政治のことなど知らない。それどころではないのだ。
「やつらなら、王妃のお悩みが解決できるかもしれません」
ウォルトは表情も変えずに告げた。
「エスペホ族は超自然的な能力を持つ、というのもあながち嘘や風潮ではないようです。あらゆるものを不老不死にさせる力があるとか――」
三日前の第二十五連隊山岳行軍中のことである。土砂崩れにより行路を塞がれ、エスペホの住む扇状地を通るルートに変更せざるを得なかった。
そこで彼らが発見したのは美しい一人の少女であった。
小さな民家の集う小さな集落の中央広場。
その少女はガラスの棺桶の中で眠っていた。
「――その少女は白雪という名で、百九十五年前からそこで眠っている、と」
「それは、つまり、どういうこと?」
「不老不死ですよ。王妃」
ウォルトの話は王妃の尊大なる美意識に一縷の光を射した。
二世紀近くの間、腐敗せず生きたるが如くその容姿を保つことができるというのか。
王妃は痺れるような己の感情の起伏を知った。
「ウォルト。そのエスペホの民を招待しなさい。これは、絶対よ」
「かしこまりました」
ウォルトは頬を上起させ、醜い笑みを浮かべた。
翌日、三十名のエスペホが宮殿へと連行された。現在は使われていない地下礼拝堂へと収容された。
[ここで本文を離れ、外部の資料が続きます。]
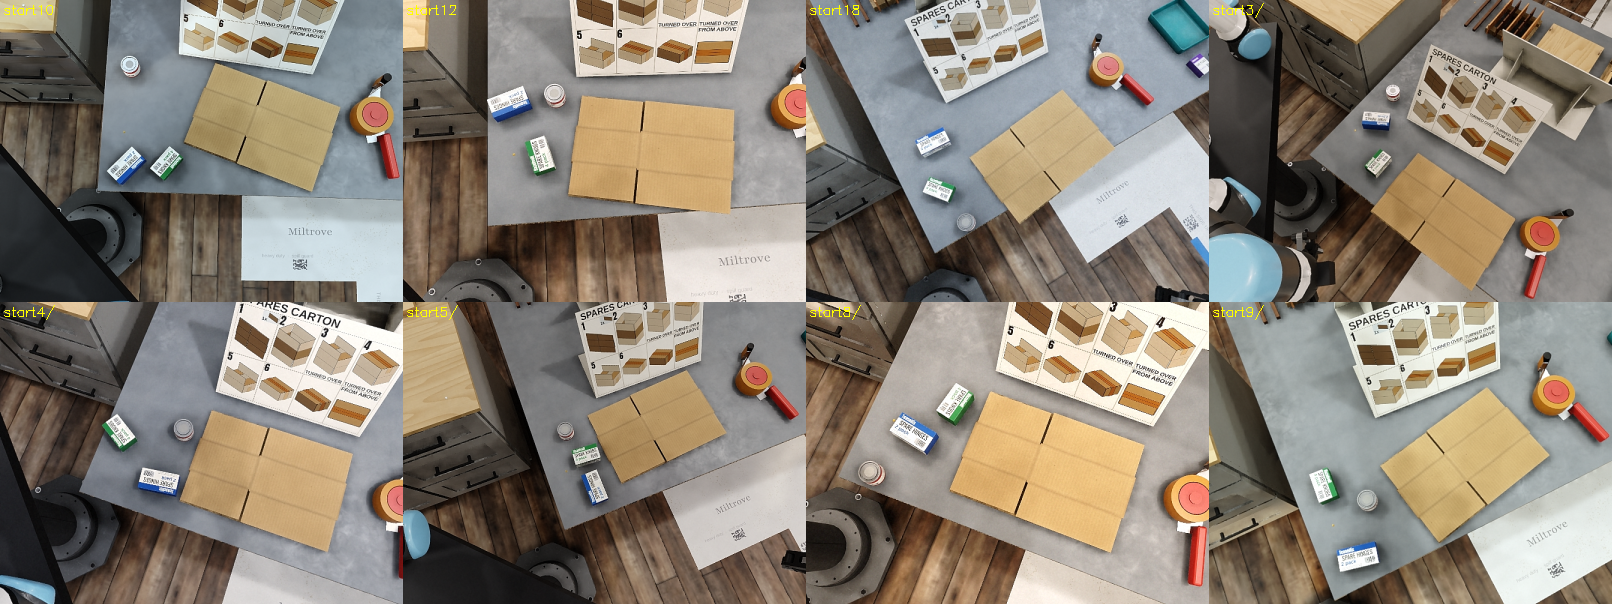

突然の暴挙に国王は戸惑い、王妃直直の命令であるという事実に耳を疑った。
まさか優しい妻がこんな非道な真似をするとは思えなかった。即刻彼らの解放を命じたが、それも叶わなかった。
この噂はすでに国中に広まっており、面妖なるエスペホ達がいなくなってくれたと活気に沸いていた。
―これで安心して山へ行ける―
―もう気味の悪いエスペホに脅えながら暮らさなくてすむ―
国民の声は宮殿まで届いていた。今更エスペホを解放などしたらどうなるか。無益な争いを好まない国王には、ただ事を見送ることしか出来なかった。
その頃、王妃はウォルトに従い地下石牢に出向いていた。
「こやつらがエスペホ族でございます」
「ほう……確かに気味の悪い。本当に人間なのか」
「さぁ。ですが言葉は通じます。お前らの長はどいつだ。前へ出でよ!」
ウォルトは棍棒で石壁を思いきり叩いた。共鳴する乾いた裂音とカビ臭い埃が石牢を包み、エスペホ達は震え上がった。王妃の眼には、それが巨大な鼠の群のように映った。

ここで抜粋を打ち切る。